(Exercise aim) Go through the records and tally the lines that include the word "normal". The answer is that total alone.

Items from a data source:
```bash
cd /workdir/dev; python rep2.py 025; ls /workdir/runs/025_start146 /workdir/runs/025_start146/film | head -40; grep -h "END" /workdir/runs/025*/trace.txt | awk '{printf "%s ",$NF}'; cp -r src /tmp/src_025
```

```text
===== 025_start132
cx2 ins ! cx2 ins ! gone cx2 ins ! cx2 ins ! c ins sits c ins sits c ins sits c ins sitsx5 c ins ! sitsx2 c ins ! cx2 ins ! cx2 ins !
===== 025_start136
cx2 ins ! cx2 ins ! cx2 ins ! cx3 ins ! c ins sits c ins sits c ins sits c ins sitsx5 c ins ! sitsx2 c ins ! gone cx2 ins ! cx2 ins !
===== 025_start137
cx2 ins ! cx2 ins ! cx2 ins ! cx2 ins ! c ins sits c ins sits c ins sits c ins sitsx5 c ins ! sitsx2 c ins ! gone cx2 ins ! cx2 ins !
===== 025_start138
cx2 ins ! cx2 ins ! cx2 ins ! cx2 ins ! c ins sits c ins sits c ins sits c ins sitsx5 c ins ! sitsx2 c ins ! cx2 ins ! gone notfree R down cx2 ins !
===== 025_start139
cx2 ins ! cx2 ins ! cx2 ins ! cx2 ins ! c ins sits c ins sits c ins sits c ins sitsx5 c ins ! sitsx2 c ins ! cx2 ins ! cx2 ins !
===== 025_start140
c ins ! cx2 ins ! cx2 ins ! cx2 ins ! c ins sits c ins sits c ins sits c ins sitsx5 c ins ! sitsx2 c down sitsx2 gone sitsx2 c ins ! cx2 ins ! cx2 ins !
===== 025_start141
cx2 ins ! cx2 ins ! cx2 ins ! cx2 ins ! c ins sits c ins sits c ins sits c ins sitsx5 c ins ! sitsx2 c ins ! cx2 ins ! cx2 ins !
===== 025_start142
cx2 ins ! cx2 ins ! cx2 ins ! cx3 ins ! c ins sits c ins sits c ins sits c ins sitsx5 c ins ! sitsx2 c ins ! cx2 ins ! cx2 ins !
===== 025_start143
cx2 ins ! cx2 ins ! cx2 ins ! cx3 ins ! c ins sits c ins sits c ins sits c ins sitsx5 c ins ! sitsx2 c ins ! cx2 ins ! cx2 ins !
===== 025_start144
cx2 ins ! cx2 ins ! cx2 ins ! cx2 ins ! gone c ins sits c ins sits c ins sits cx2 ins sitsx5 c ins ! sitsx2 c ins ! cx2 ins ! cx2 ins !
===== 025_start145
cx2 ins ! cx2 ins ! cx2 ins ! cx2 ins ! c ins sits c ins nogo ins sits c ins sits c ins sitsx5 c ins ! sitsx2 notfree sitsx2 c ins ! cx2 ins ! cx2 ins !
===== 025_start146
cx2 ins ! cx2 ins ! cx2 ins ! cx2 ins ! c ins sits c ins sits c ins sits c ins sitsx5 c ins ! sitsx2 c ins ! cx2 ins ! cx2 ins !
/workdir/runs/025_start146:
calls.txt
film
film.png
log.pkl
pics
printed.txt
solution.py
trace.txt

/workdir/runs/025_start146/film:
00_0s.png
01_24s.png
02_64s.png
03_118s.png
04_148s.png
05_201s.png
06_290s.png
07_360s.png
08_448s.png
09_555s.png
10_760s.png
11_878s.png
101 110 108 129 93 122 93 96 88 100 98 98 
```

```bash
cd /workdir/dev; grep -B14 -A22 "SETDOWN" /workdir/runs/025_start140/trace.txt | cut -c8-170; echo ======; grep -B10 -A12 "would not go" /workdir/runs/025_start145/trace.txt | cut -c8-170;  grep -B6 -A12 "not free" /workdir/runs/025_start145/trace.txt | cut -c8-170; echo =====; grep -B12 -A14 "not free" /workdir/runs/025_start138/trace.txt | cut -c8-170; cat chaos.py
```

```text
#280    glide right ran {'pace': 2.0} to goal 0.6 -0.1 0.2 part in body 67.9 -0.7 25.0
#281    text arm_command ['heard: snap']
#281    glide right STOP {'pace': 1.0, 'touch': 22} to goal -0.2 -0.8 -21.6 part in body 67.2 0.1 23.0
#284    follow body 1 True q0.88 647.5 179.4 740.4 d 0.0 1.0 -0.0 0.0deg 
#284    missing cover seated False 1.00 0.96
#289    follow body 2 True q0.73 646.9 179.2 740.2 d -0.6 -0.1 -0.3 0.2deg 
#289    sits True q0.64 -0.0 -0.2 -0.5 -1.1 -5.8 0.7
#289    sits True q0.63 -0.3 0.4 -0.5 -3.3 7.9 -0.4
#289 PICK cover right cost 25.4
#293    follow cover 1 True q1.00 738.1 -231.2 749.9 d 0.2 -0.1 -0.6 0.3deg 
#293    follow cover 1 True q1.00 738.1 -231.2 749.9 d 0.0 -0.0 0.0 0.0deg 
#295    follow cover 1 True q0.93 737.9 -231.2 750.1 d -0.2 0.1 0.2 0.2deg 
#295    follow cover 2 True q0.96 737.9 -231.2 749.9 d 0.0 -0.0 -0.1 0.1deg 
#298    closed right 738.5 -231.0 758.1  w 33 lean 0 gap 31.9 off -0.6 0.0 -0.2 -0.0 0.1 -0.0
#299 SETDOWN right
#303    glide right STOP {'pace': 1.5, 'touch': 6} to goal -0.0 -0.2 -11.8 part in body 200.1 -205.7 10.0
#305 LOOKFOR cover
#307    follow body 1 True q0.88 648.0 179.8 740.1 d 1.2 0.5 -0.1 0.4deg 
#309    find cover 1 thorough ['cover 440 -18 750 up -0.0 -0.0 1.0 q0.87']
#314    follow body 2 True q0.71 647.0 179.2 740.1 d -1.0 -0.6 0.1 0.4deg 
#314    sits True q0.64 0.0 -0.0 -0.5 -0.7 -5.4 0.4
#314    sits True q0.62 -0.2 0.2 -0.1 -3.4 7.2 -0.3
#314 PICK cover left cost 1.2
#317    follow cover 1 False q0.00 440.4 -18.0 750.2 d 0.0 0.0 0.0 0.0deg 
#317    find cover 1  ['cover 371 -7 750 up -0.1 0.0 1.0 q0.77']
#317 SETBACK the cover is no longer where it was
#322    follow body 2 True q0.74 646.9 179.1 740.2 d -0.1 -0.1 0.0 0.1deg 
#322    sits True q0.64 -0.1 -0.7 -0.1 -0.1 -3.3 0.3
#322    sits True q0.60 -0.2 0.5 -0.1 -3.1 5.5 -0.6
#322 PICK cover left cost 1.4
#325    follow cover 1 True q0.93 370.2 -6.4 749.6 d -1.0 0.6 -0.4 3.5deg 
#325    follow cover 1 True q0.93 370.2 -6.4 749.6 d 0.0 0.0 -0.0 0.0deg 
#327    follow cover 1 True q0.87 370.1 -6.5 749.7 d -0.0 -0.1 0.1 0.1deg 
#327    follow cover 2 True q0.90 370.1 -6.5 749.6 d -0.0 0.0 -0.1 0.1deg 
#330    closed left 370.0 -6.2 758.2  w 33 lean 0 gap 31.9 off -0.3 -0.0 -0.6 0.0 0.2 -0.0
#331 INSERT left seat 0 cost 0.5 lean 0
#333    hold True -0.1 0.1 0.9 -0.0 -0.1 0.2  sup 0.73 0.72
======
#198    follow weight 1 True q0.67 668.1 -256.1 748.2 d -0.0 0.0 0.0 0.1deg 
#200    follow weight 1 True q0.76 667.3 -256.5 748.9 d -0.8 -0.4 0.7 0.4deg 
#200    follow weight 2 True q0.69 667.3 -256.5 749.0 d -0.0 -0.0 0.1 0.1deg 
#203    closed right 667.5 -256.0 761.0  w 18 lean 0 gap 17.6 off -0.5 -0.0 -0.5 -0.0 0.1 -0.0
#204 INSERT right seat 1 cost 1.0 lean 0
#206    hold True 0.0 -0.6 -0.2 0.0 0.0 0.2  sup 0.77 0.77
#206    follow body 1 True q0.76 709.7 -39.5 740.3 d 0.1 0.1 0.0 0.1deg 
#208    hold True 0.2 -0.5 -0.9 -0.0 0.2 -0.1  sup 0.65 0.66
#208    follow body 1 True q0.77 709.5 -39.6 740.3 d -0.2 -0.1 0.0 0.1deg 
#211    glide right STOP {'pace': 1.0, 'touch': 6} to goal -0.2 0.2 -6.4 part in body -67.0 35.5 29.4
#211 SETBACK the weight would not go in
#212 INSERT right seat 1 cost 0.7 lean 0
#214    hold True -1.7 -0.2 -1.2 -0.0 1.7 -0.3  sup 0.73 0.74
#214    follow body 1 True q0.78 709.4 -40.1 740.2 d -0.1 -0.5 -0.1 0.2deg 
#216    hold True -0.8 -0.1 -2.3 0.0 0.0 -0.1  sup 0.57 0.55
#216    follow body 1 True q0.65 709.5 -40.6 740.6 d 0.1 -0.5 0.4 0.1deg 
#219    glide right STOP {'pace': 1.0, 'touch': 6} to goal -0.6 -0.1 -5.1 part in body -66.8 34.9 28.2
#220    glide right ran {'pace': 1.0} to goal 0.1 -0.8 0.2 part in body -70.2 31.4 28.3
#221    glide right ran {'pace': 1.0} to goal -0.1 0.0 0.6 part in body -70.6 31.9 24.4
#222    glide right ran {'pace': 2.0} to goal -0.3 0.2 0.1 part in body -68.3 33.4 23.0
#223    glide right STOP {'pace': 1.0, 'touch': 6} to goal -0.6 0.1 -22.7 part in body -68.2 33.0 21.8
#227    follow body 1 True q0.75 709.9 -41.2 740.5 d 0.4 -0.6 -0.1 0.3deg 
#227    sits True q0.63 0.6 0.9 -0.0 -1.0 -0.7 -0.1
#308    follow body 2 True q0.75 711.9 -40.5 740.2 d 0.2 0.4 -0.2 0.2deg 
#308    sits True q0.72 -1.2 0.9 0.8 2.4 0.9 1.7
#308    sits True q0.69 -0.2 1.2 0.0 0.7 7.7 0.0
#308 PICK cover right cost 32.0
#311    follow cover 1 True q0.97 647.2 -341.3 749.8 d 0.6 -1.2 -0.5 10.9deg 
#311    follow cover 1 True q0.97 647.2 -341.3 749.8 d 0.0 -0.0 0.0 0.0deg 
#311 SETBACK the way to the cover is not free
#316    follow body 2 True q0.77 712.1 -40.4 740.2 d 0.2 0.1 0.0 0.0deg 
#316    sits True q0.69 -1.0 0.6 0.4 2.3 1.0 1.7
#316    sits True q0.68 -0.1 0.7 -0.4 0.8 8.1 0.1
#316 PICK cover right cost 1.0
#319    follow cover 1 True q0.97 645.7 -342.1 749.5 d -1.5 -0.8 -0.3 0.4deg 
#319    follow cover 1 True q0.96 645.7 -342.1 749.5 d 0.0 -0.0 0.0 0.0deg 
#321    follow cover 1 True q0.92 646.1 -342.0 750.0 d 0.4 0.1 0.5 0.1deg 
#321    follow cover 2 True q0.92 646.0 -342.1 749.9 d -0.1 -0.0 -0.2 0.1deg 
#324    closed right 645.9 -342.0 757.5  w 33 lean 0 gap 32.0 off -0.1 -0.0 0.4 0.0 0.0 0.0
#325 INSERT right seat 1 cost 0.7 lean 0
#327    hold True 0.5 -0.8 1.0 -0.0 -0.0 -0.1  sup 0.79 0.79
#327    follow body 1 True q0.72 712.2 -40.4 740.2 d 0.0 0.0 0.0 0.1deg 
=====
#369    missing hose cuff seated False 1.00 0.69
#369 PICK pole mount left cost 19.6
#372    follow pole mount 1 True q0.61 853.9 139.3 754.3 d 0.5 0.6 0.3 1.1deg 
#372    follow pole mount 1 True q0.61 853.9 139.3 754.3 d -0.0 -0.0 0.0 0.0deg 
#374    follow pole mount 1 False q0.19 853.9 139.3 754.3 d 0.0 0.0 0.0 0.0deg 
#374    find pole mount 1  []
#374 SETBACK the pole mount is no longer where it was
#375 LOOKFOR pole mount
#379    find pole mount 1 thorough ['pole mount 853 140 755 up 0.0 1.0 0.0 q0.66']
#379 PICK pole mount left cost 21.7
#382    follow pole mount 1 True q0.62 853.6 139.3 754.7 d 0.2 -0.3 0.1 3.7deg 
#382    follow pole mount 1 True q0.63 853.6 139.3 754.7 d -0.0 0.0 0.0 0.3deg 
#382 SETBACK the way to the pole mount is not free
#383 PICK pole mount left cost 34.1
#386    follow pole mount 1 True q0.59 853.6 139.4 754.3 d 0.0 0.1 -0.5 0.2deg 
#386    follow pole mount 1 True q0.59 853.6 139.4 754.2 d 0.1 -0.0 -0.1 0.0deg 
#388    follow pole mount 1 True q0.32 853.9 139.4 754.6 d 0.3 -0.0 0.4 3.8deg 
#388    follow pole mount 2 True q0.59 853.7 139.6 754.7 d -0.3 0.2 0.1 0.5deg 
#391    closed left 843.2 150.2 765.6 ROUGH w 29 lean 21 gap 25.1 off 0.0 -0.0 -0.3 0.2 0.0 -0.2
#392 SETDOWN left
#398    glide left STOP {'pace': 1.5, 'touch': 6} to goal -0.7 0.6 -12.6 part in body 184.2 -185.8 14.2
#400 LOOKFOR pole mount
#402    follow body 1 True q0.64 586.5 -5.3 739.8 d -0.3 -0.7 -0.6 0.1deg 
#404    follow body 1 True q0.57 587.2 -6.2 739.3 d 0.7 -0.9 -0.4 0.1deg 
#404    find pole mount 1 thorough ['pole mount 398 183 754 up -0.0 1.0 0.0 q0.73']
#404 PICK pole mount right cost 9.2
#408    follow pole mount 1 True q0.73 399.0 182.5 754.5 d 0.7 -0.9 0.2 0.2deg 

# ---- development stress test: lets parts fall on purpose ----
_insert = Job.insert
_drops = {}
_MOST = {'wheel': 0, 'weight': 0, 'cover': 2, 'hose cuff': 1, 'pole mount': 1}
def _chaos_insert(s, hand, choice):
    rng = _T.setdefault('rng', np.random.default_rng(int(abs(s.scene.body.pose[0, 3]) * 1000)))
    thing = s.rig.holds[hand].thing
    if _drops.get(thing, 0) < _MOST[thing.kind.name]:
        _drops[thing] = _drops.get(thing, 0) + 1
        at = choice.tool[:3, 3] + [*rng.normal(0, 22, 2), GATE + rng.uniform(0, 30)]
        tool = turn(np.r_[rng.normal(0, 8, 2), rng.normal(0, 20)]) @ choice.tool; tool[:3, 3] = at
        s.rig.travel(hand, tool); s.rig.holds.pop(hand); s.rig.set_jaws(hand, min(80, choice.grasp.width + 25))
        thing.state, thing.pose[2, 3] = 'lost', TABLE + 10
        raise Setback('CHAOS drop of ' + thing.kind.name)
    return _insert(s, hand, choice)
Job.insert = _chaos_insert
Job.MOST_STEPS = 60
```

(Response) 2